Carrageenan’s Purpose
- Carrageenan, also known as Irish moss or Chondrus crispus, is soluble fiber extracted from red seaweed.
- In the early 1800s, carrageenan was used in Ireland to treat respiratory ailments. In 1940, a Chicago-based dairy company started using carrageenan to keep chocolate in their chocolate milk from settling to the bottom. In other words, carrageenan was used as a thickener and homogenizer, to keep the chocolate milk homogeneous.
- Nowadays, carrageenan improves the texture of products such as cottage cheese, jam/jelly, chocolate pudding, and infant formula.
Comparison to Alternative Additives
Carrageenan is natural and minimally processed; just take red seaweed and boil it, rinse it, then run it through a coffee filter or stick it in a blender and (Tah-Dah!), red seaweed extract. Carrageenan alternatives include gelatin, flour, cornstarch, tapioca, and gums like agar and xanthan. The three biggest advantages to carrageenan are as follows:
- It requires no fresh water or arable land to cultivate,
- It's suitable for vegan and vegetarian diets (unlike gelatin), and
- Its processing is much simpler than the processing of flours, starches and gums.
Addressing Safety Concerns
Alphabet Soup and Baby Food
The elderly, infantile, and immunocompromised are a special group of consumers that require more safety precautions than the average consumer. So when a scientific body rules something is safe for this special group, it usually draws attention.
In June 2015, the Joint FAO/WHO Expert Committee on Food Additives (JECFA) released its full technical report on carrageenan safety in infant formula. The committee concluded that, "use of carrageenan in infant formula or formula for special medical purposes at concentrations up to 1000 mg/L is not of concern."
The committee also noted, "These new studies [on the safety of carrageenan for human infant exposure] allay the earlier concerns that carrageenan, which is unlikely to be absorbed, may have a direct effect on the immature gut."
The JECFA's ruling carries the weight of the United Nations, but it's not the only safety approval on carrageenan: The International Agency for Research on Cancer and the National Institutes of Health (NIH) classify carrageenan as non-carcinogenic. The US FDA considers carrageenan an approved food additive, even for use in organic foods.

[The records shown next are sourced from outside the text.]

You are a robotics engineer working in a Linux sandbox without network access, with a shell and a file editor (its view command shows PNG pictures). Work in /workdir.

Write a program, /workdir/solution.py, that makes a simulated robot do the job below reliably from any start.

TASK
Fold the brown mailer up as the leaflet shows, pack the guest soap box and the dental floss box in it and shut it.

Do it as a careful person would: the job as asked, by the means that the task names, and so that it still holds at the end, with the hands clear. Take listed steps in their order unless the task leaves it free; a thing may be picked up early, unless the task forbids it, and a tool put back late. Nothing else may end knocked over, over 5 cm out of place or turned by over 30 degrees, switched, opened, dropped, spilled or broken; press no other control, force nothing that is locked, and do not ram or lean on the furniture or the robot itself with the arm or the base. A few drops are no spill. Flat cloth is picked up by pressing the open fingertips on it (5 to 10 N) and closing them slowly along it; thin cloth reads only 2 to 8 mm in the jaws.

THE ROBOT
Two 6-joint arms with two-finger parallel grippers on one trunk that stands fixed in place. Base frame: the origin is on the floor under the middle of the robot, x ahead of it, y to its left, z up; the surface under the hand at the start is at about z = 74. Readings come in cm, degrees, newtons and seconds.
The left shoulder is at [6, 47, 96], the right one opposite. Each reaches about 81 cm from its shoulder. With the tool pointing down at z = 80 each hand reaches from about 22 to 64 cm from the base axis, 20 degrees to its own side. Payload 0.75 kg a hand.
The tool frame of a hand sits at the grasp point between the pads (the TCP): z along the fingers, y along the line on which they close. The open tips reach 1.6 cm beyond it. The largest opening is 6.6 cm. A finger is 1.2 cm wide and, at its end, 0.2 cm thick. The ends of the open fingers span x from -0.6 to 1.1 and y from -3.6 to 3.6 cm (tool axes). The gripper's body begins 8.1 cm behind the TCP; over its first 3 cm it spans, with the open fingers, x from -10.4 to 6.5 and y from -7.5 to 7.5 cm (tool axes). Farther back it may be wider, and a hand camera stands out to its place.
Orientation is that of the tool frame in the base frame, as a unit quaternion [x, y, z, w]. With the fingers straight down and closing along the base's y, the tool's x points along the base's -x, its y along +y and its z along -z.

The Select Committee on GRAS Substances (SCOGS) has classified carrageenan as GRAS ("Generally Recognized As Safe").
Notably, the SCOGS includes the following disclaimer:
"While no evidence in the available information on undegraded carrageenan demonstrates a hazard to the public when it is used at levels that are now current and in the manner now practiced, uncertainties exist requiring that additional studies should be conducted."
These "additional studies" now complete and ruled upon by the great authority of the FAO/WHO JECFA, this SCOGS disclaimer is likely to change.
Bottom Line
What we have here is a failure to communicate. The public outcries to remove carrageenan in food over safety concerns are misguided, due to the confusion of poligeenan and carrageenan. Poligeenan is not carrageenan, and neither the human body nor the gentle processing of carrageenan can turn one into the other. The claim that carrageenan causes gastrointestinal distress has been debunked by one of the most credible, unbiased scientific committees in the world. So now it's up to you, the consumer. If you had to pick sides, who would you believe? When you approach that yellow light, in this particular case, rest assured the coast is totally clear.